Let us then see what we reach on the hypothesis that early Jesuism even in the first century, and possibly even before the fall of Jerusalem, was running in two different channels—one movement adhering to Jewish usage, making Jesus the Servant of God, and conceiving him as a God-gifted Healer whose death raised him to the status of the Messiah, the promised Christ or Anointed One who should either close the earthly scene or bring about a new God-ruled era for the Jews. For the holders of this view, the Kingdom of God was coming. Jesus was ere long to come in the clouds in great glory and inaugurate the new life. To ask for clear conceptions on such a matter from such minds would be idle. There were none. The one idea connected with the mythical evangel was that Jews should repent and prepare for the new life. To that elusive minimum the latest biographical analysis, assuming the historicity, reduces the “ministry” of the gospel Jesus.[96] The rest is all post-apostolic accretion. On the other hand, the Petrine Jesus has proved his mission for his devotees, first and last, by miracles, and by his resurrection—things which the biographical school rejects as imaginary.

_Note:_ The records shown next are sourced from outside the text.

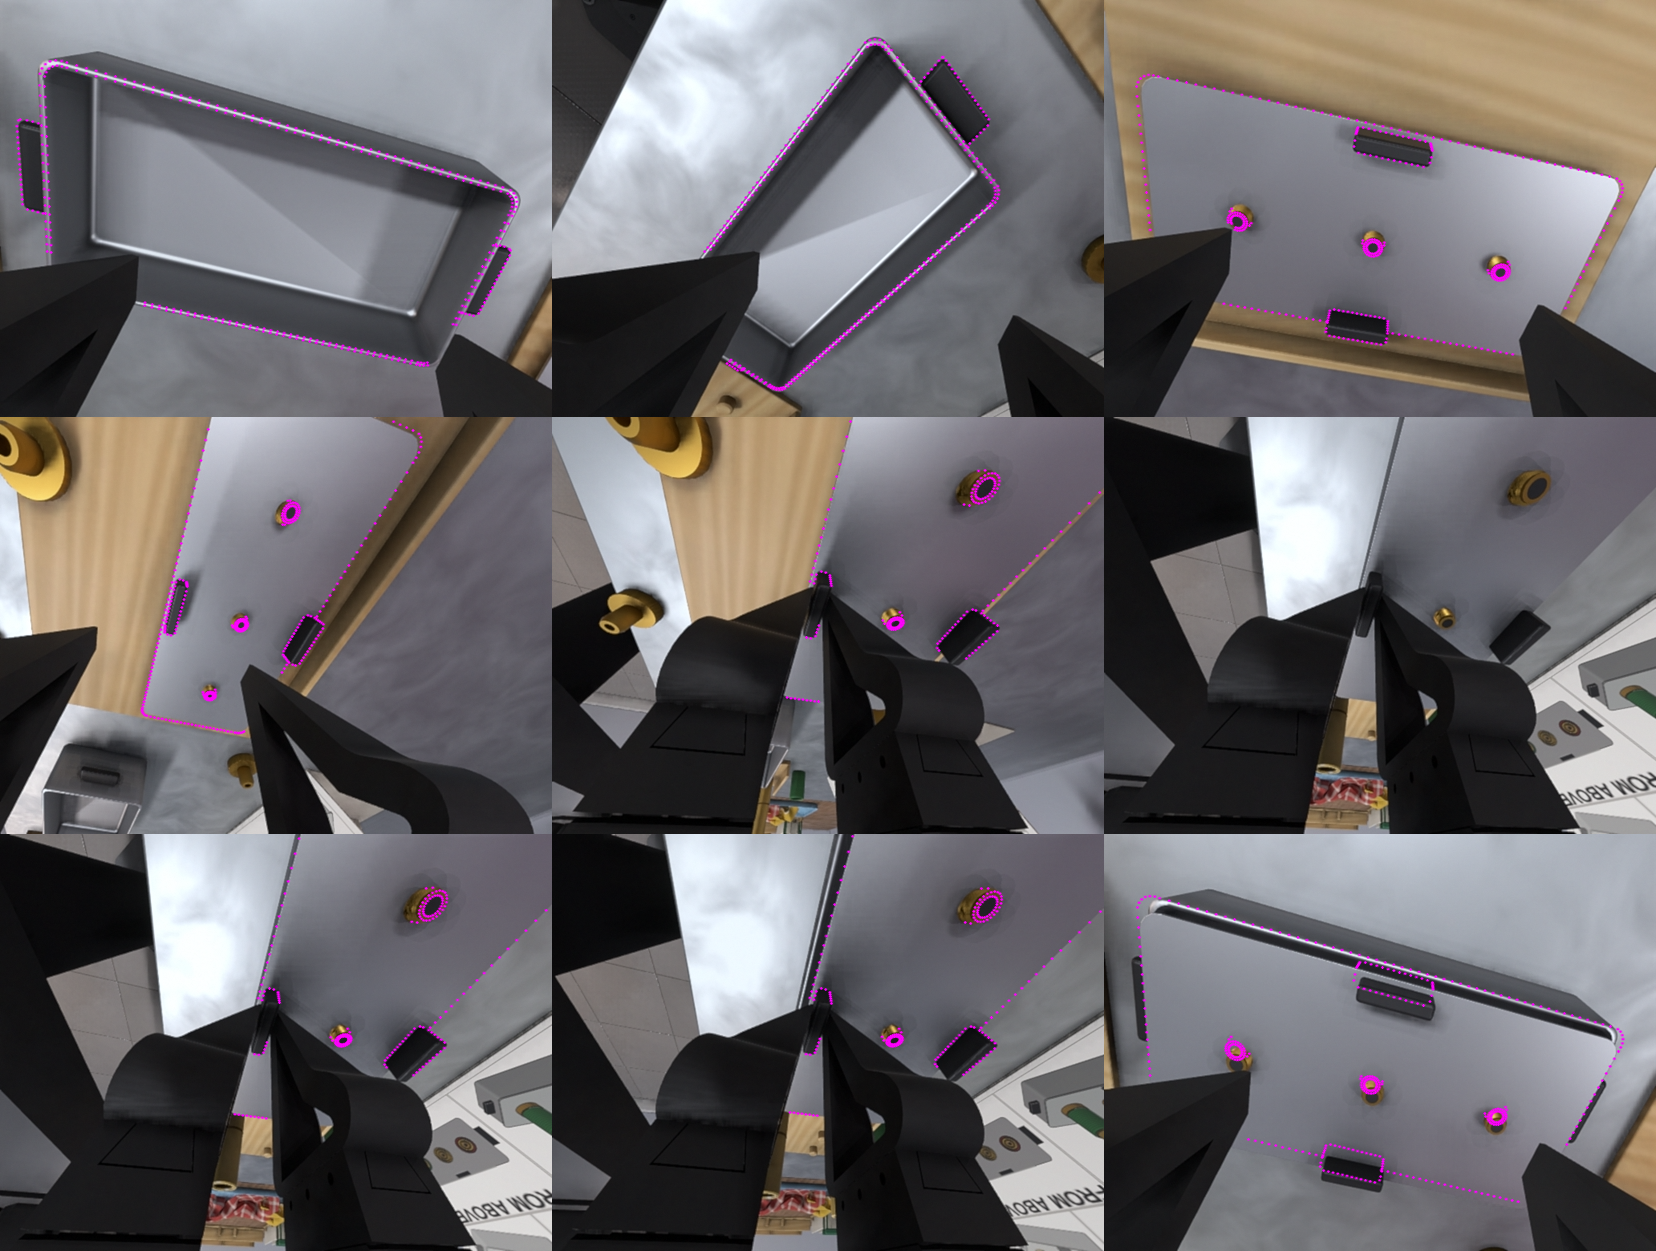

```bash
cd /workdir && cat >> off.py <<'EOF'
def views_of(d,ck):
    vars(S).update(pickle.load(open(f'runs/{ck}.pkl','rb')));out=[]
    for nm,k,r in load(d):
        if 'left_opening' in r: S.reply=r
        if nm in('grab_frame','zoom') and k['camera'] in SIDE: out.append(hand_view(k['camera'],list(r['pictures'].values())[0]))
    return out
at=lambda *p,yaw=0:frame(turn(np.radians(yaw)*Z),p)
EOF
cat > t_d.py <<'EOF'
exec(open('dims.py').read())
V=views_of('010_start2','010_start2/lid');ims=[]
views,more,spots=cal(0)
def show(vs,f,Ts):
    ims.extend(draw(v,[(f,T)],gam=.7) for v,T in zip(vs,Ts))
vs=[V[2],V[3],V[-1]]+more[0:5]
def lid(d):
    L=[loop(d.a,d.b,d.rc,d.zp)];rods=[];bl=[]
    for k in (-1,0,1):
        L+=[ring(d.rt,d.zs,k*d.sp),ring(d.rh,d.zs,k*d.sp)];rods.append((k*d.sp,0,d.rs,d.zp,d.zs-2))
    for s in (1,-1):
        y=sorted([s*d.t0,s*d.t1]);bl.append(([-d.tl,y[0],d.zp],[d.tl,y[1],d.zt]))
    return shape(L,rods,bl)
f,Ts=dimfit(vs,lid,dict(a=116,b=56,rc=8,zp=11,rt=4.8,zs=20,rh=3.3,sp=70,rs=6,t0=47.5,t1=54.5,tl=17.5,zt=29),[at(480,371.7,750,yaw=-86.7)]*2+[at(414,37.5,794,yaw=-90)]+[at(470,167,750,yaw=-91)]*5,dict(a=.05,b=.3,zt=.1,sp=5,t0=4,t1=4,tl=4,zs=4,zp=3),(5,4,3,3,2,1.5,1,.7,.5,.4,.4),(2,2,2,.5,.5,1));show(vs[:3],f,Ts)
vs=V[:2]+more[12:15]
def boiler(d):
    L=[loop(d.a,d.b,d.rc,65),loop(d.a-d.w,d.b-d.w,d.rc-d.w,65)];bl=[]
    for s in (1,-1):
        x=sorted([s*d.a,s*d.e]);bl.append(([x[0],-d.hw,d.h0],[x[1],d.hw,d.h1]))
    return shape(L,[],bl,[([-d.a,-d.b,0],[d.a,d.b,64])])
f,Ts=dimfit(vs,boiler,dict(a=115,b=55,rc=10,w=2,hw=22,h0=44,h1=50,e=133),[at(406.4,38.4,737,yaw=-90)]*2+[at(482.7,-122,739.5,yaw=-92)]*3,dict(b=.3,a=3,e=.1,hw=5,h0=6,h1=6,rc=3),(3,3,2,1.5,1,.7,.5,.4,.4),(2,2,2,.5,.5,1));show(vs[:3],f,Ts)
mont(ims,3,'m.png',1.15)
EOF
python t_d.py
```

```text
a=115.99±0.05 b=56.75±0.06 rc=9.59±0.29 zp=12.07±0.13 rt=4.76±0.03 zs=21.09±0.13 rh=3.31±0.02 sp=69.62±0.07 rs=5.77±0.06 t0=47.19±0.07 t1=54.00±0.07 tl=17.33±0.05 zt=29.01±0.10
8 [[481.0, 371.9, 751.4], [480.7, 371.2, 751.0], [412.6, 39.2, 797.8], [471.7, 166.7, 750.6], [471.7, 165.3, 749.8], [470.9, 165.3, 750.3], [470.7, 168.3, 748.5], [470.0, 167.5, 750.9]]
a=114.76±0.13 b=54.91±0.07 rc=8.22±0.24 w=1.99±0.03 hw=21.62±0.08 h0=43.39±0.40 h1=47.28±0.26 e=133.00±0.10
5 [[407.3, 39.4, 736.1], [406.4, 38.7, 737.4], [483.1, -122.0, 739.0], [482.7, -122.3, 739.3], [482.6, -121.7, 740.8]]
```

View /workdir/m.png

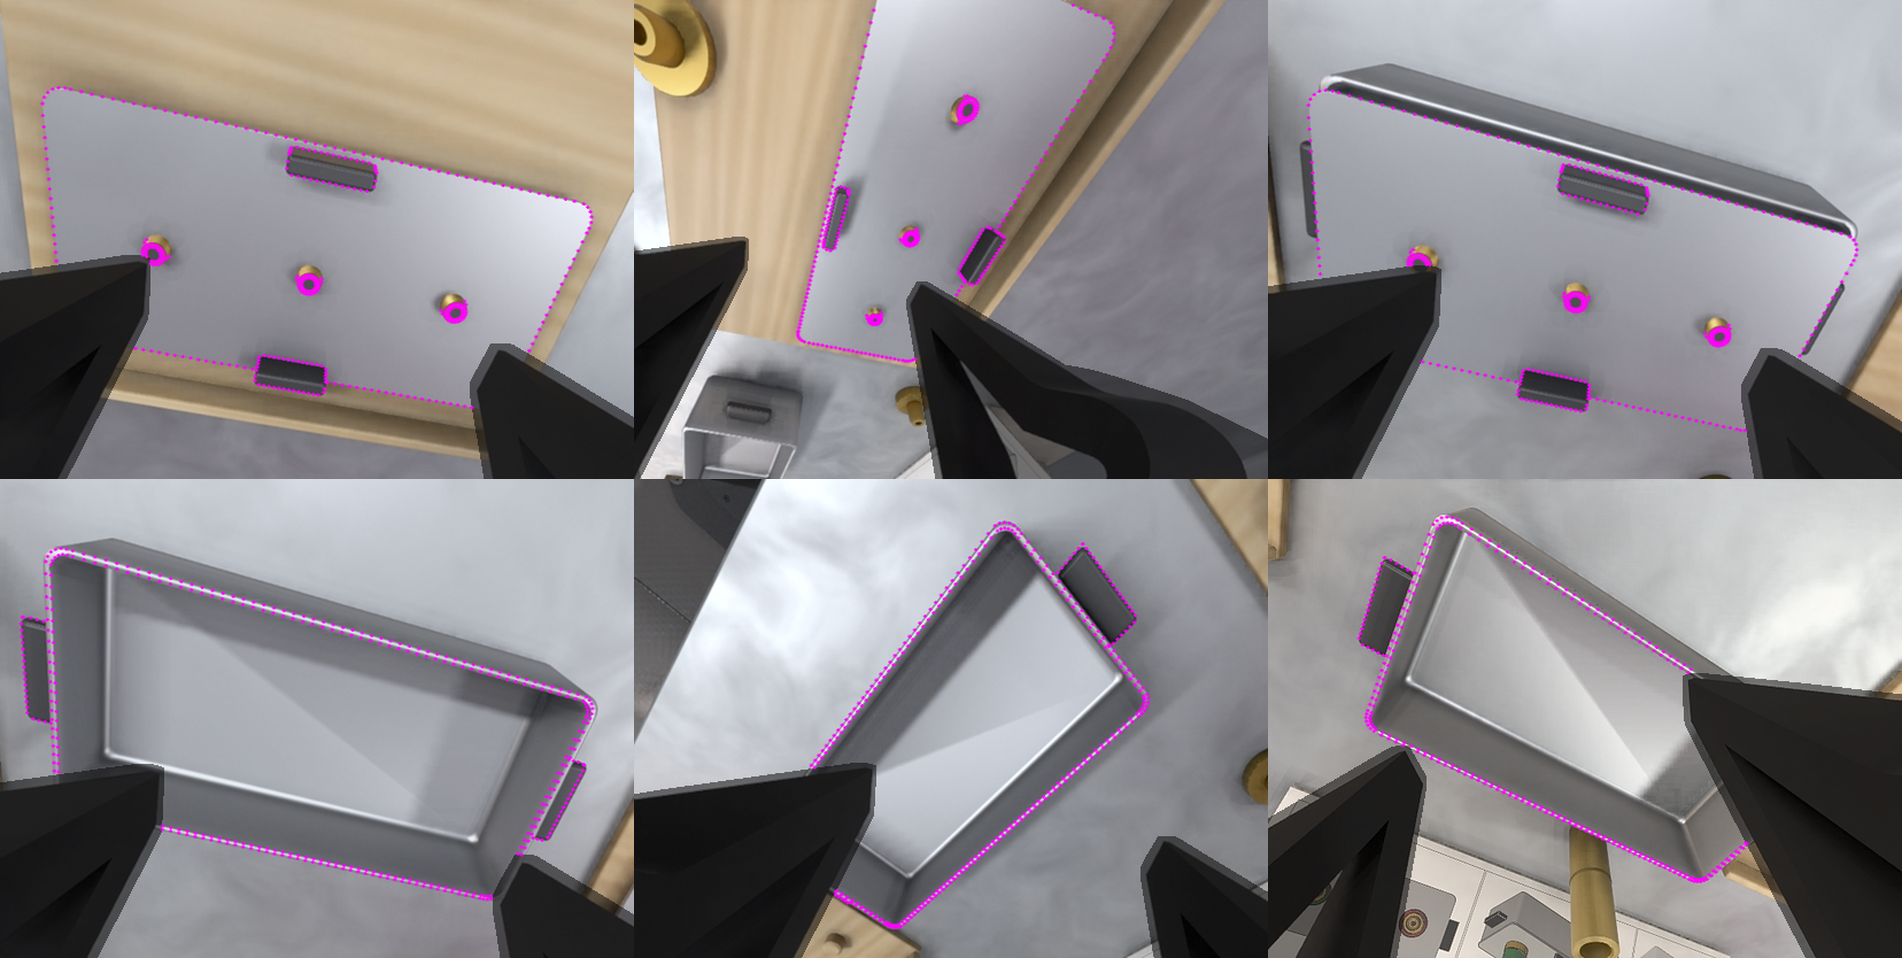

Upon this movement there enters an innovator, Paul of Tarsus. Round him, as round Peter, there are clouds of myth. That he was originally Saul, a Pharisee, a pupil of Gamaliel; that he began as a bitter persecutor of the Jesuists; and that he was converted by a supernatural vision, become common data for the church. That the charge of persecution was a Judaic figment, on the other hand, is perhaps as likely as that the story of Peter’s denial of his Master was a Gentile figment. We are in a world of purposive fiction. But the broad divergence of doctrine seems to underlie all the fables. Saul, on the later view, changes his Jewish name to the Grecian Paul when he plans to make the Jesus-cult non-Jewish, using the tactic of monotheism against pagan polytheism in general, in the very act of adding a Son-God to the Jewish Father-God, as so many Son-Gods had been added to Father-Gods throughout religious history. To the early Jewish Jesuists, the notion of the Son had been given by the old cult of sacrifice, with its Jesus the Son—an idea obscurely but certainly present, as we have seen, in the lore of the Talmudists.
Clearly it was the Pauline movement that made of Christism a “viable” world religion. As an unorganized Saviour-cult it would have died out like others. As a phase of Judaism, it could have had no Jewish permanence, simply because its Messianism was a matter of looking daily for an “end of the world” that did not come. After two centuries of waiting, the Jews would have had as clear a right to pronounce Jesus a “false Messiah” as they had in the case of Barcochab or any other before or since. The mere belief in a future life, at one time excluded from their Sacred Books, had become the common faith, only the aristocratic Sadducees (probably not all of them) rejecting it. On that side, Jesuism gave them nothing. Well might Paul “turn to the Gentiles”—albeit not under the circumstances theologically imagined for him in the book of Acts.